Jusqu'en 1803, les prénoms sont donnés librement, sans réglementation particulière. A son arrivée au pouvoir, Napoleon Bonaparte veut régenter le sujet et fait voter la "Loi relative aux prénoms et changements de Noms du 11 Germinal", soit la loi du 1er avril 1803. L'article 1er ordonne : "A compter de la publication de la présente loi, les noms en usage dans les différents calendriers, et ceux des personnages connus de l'histoire ancienne, pourront seuls être reçus comme prénoms sur les registres de l'état civil destinés à constater la naissance des enfants ; et il est interdit aux officiels publics d'en admettre aucun autre dans leurs actes." Il n'est donc nulle mention d'emprunter les prénoms exclusivement au calendrier "des saints-chrétiens". L'état-civil pouvait toutefois refuser tout prénom qui ne s'inscrivait pas dans le cadre de la loi.

Un siècle et demi plus tard, la loi est assouplie par une circulaire du 12 avril 1966 autorisant les prénoms régionaux, composés, issus de diminutifs ou de la mythologie. Puis le 8 janvier 1993, la loi abroge officiellement le texte de Napoléon Bonaparte - bien qu'il ne fut jamais réellement appliqué - et laisse libre cours aux parents de choisir le prénom de leur enfant, tant qu'il ne porte pas préjudice à ce dernier.

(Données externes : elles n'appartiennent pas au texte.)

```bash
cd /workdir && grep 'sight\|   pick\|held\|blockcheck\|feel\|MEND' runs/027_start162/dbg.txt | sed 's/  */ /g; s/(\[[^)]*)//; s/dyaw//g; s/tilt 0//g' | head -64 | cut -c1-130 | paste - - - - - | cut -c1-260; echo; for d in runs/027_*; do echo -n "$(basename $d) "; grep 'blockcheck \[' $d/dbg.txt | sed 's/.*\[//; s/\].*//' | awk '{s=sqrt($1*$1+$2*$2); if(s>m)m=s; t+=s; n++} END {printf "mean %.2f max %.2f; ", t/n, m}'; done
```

Que propose Eric Zemmour concrètement pour les prénoms en 2022 ? 

Sur RTL, Eric Zemmour a expliqué regretter l'abrogation de la loi de 1803 : "C'est une loi qui a parfaitement fonctionné pendant un siècle et demi, qui a assimilé d'abord tous les gens qui venaient des régions qui étaient fort éloignées et qui parlaient mal le français." Ainsi, le possible candidat à la présidentielle milite pour sa réintroduction dans les textes car, selon ses dires, "la défrancisation est un des problèmes majeurs". Et de lancer : "Il faut refaire des Français !"

Ainsi, le sexagénaire veut "interdire les prénoms étrangers, pas seulement musulmans", avant de développer sa pensée : "Ce qui me gêne, c'est qu'au bout de trois générations, on appelle encore ses enfants Mohamed. Pour les gens qui s'appellent Mohamed, c'est une catastrophe car c'est un objet de discrimination. Mais je pense aussi que ça a été une erreur d'autoriser les Kévin et les Jordan." 

Vite mon prénom : un site sur la proposition d'Eric Zemmour

Exit Manolo, Mattéo ou même Élise, Mohamed et Johnny, bienvenue Pierre, Marie, Louise et Jacques. Quel sera votre prénom si Eric Zemmour se présentait à l'élection présidentielle et rétablissait la loi de 1803 ? C'est en ce sens que le site (parodique ou sérieux ?) "Vite mon prénom" a vu le jour, mercredi 15 septembre, en référence détournée à "Vite Ma Dose", l'outil qui permet de trouver le plus rapide rendez-vous de vaccination contre le Covid-19. 

Ainsi, sur "Vite mon prénom", il est possible de tester son prénom pour découvrir s'il correspond à la loi de 1803. Et si le prénom ne correspond pas, un nouveau est proposé en remplacement, juste au-dessus d'un lien qui permet d'accéder directement sur le site de changement de prénom de l'état-civil. Plus de 80 millions de tests avaient déjà été effectués mardi en fin de journée.